Hailed by The Washington Post as a "crisp, controlled" performer who “is engaged in deep explorations of acoustic and historical resonance,” Steph tours the U.S. as a marimba soloist and chamber musician. Encompassing African American spirituals, the Black classical tradition, West African gyil music, and contemporary classical music, Steph’s performances push the boundaries of genre while centering African-descended people and cultures. Through their arrangements and commissions, Steph has contributed over 20 works by Black composers to the marimba's solo and chamber repertoire. They have premiered works by Alissa Voth, Damien Geter, and Pamela Z, among others. Steph proudly endorses Marimba One instruments and mallets as a Marimba One Premier Artist.

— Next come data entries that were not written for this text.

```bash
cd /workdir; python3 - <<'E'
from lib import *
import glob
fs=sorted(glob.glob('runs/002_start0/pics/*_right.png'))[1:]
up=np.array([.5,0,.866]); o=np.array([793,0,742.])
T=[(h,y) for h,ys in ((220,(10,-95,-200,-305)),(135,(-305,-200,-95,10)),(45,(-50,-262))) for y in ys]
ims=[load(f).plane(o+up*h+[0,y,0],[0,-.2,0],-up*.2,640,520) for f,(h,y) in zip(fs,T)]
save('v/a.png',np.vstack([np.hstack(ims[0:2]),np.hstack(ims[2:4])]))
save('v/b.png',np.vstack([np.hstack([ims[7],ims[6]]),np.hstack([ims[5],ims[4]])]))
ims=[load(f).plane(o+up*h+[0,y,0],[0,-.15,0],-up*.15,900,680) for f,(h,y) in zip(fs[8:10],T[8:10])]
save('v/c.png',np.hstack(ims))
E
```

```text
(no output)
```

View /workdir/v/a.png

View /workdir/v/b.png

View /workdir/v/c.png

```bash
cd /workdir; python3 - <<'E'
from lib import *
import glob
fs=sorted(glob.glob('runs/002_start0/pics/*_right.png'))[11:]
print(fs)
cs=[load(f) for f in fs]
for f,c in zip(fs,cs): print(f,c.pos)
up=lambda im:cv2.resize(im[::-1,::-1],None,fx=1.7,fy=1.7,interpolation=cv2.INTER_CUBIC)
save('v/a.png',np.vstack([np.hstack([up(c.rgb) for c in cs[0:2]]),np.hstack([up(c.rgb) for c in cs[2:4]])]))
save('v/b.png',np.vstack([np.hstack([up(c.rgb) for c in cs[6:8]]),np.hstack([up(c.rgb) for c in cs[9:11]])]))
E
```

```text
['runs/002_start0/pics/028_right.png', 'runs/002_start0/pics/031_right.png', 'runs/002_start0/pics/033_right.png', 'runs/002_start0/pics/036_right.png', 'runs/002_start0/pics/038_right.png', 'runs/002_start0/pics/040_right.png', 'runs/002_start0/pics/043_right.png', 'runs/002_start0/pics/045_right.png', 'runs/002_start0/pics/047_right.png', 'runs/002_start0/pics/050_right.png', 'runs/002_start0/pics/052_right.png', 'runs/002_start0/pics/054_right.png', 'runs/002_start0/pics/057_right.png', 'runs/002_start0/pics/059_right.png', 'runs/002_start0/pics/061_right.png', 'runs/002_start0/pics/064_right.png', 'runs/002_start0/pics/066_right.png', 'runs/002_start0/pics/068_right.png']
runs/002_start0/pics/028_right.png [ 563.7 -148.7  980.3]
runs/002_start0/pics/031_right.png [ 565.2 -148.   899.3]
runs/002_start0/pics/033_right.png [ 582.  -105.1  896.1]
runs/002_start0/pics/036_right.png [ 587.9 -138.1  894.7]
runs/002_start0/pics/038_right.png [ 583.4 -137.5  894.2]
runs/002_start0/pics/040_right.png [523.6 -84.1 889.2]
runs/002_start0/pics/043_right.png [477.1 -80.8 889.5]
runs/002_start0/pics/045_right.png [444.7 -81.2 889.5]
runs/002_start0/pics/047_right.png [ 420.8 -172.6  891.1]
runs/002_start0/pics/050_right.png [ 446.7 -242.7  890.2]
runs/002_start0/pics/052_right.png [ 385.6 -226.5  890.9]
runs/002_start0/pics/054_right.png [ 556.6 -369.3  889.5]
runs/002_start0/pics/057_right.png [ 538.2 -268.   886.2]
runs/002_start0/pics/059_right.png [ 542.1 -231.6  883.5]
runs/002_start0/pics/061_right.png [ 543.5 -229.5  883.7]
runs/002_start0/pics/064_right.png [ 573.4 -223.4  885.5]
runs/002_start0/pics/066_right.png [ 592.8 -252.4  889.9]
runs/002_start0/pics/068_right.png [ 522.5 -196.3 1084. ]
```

A researcher and scholar of African American music, Steph is a teaching artist with Castle of our Skins, a Black arts institution. They are also an instructor of music theory at the Boston Conservatory. They have presented performances and masterclasses on marimba and vibraphone at the University of Central Florida, University of Massachusetts Amherst, and the Center of Mallet Percussion Research at Kutztown University. Steph has been awarded residencies at the Goethe-Institut Boston, Avaloch Farm Music Institute, and Boston Center for the Arts.
Steph received their Master of Music in marimba performance from Boston Conservatory at Berklee, where they studied with Nancy Zeltsman. They also hold a Bachelor of Music in percussion performance from the Conservatory.
Steph resides on unceded land of the Neponset band of the Massachusett tribe, bordertown Boston, MA.